L'âme de l'Europe

La Grand-Mère fondatrice

L'Europe ne connaît que des pères fondateurs, mais elle avait sa " Grand-Mère ". Journaliste pacifiste, féministe, romancière, mémorialiste, cinéaste, femme d'influence et eurodéputée.
Louise Weiss a vécu toutes les aventures de son siècle.

Une femme au courage exemplaire

Louise Weiss est née le 26 janvier 1893 à Arras où son père était inspecteur des mines.
Louise est reçue durant l’été 1914 à l’agrégation de lettres classiques. Elle écrit ses premiers articles pour Le Radical, le journal d’un ami de son père, le sénateur Julien Perchot. Le 12 janvier 1918 à 25 ans, dans un Paris vidé par les bombardements, elle lance le premier numéro de son journal, L’Europe nouvelle, décidant de « 
faire la guerre à la guerre » selon la volonté de Wilson, le président des Etats-Unis.
C’est un hebdomadaire d’influence lu dans toutes les chancelleries. La jeune rédactrice en chef compte sur son carnet d’adresses prestigieux des plumes de premier plan comme Aristide Briand, Léon Blum ou Edouard Herriot qu’elle réunit autour d’elle.
Louise Weiss en 1928Elle se donne une tribune à la mesure de sa passion et publie son premier livre La République tchécoslovaque.
Le 28 juin 1919 elle assiste à la signature du Traité de Versailles et lucide, elle en repart avec le sentiment d’un rendez-vous manqué. Elle entame alors, seule un long périple qui la pousse jusqu’à Moscou où elle affronte Léon Trotsky, et se laisse séduire par ce qu’elle appelle « l’intelligence de feu » d’Alexandra Kollontaï, théoricienne de l’émancipation sexuelle. Elle arrache aux griffes du « 
tsar Famine » cent-vingt-cinq institutrices françaises piégées au service au service des grandes familles dépossédées par la révolution d’Octobre pendant que ses reportages paraissent en première page du Petit Parisien qui tire alors à plus d’un million d’exemplaires.

À son retour, elle mène durant les Années folles, un train d’enfer pour l’Europe, au service de la politique d’Aristide Briand qu’elle accompagne à la société des Nations à Genève, centre de gravité de la politique mondiale. En 1930, celle qu’on appelle la Dame de Genève crée une Ecole de la Paix qui essaime dans toute l’Europe avant que, selon ses dires, le national-socialisme ne « calcine le terrain ».
En 1934 sentant la paix compromise par le réarmement allemand, Louise Weiss abandonne la direction de l’Europe Nouvelle après avoir signé le 3 février cet ultime mise en garde : « 
On ne pactise pas avec Hitler. »

Droit de vote Louise Weiss 1934Elle crée l’association La Femme nouvelle qui multiplie les coups d’éclat médiatisés, et notamment le 6 octobre 1934, elle ouvre sur les Champs-Elysées une boutique où elle prépare avec des amies dont les trois célèbres aviatrices : Maryse Bastié, Adrienne Bolland et Hélène Boucher, les tracts et manifestations pour le droit de vote de cette grande inconnue : la femme française. Ce n’est que dix plus tard, le 21 avril 1944, que les femmes obtiendront en France le droit de vote.

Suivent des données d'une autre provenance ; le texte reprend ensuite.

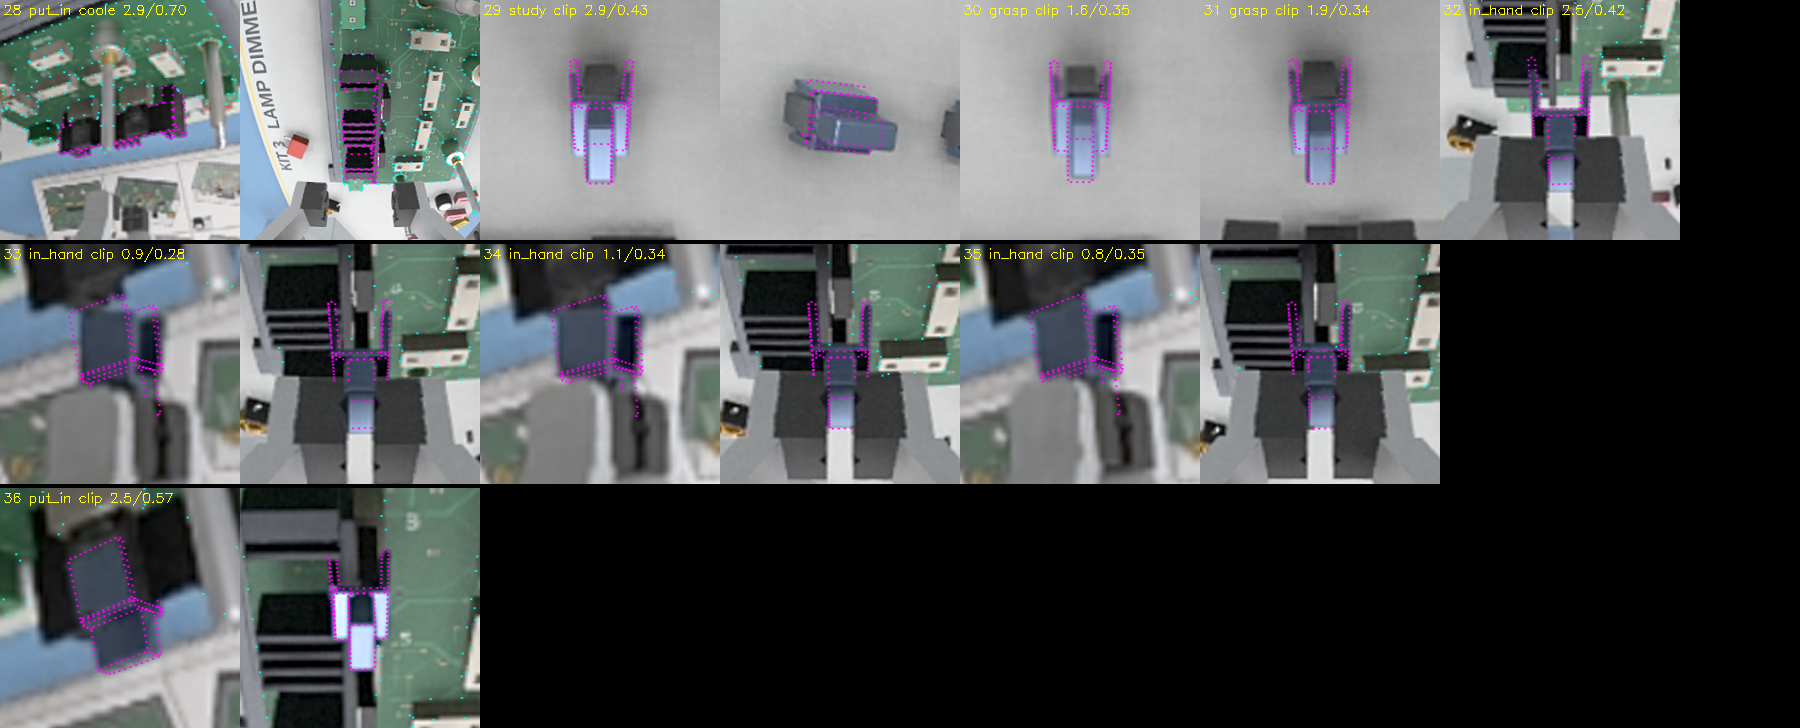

Elle crée en 1938 un Comité des Réfugiés pour les émigrés qui fuient les régimes totalitaires. Dès le début de la guerre elle entre en résistance sous le nom de Valentine agent 1410 et signe Louise Vallon, ses articles dans le journal clandestin La Nouvelle République du réseau Patriam Recuperare.
Elle assiste au procès de Nuremberg, puis en 1946, avec Georges Bourdelon, jeune opérateur, elle parcourt le monde pour remonter « 
aux sources des civilisations » où en quinze ans ils réalisent trente films documentaires.

En 1971 Louise obtient à Strasbourg la création d’une chaire de polémologie et d’un institut qui décerne un prix pour « l’avancement des sciences de la Paix et l’amélioration des relations humaines. » 
Parmi les lauréats, le chancelier allemand Helmut Schmidt, en 1977, la baptise affectueusement « la Grand-Mère de l’Europe ».
Le 17 juillet 1979, elle devient la doyenne du Parlement européen élu au suffrage universel dont elle prononce le discours inaugural. Présidente d’un jour elle connaît la joie d’
une vocation de jeunesse miraculeusement accomplie.
Elle s’éteint le 26 mai 1983 à 90 ans.
Une grande dame qui, toute sa vie, a donné de belles leçons de courage, européenne convaincue au service de la Paix, partisante de l’égalité du droit des femmes et du soutien aux opprimés.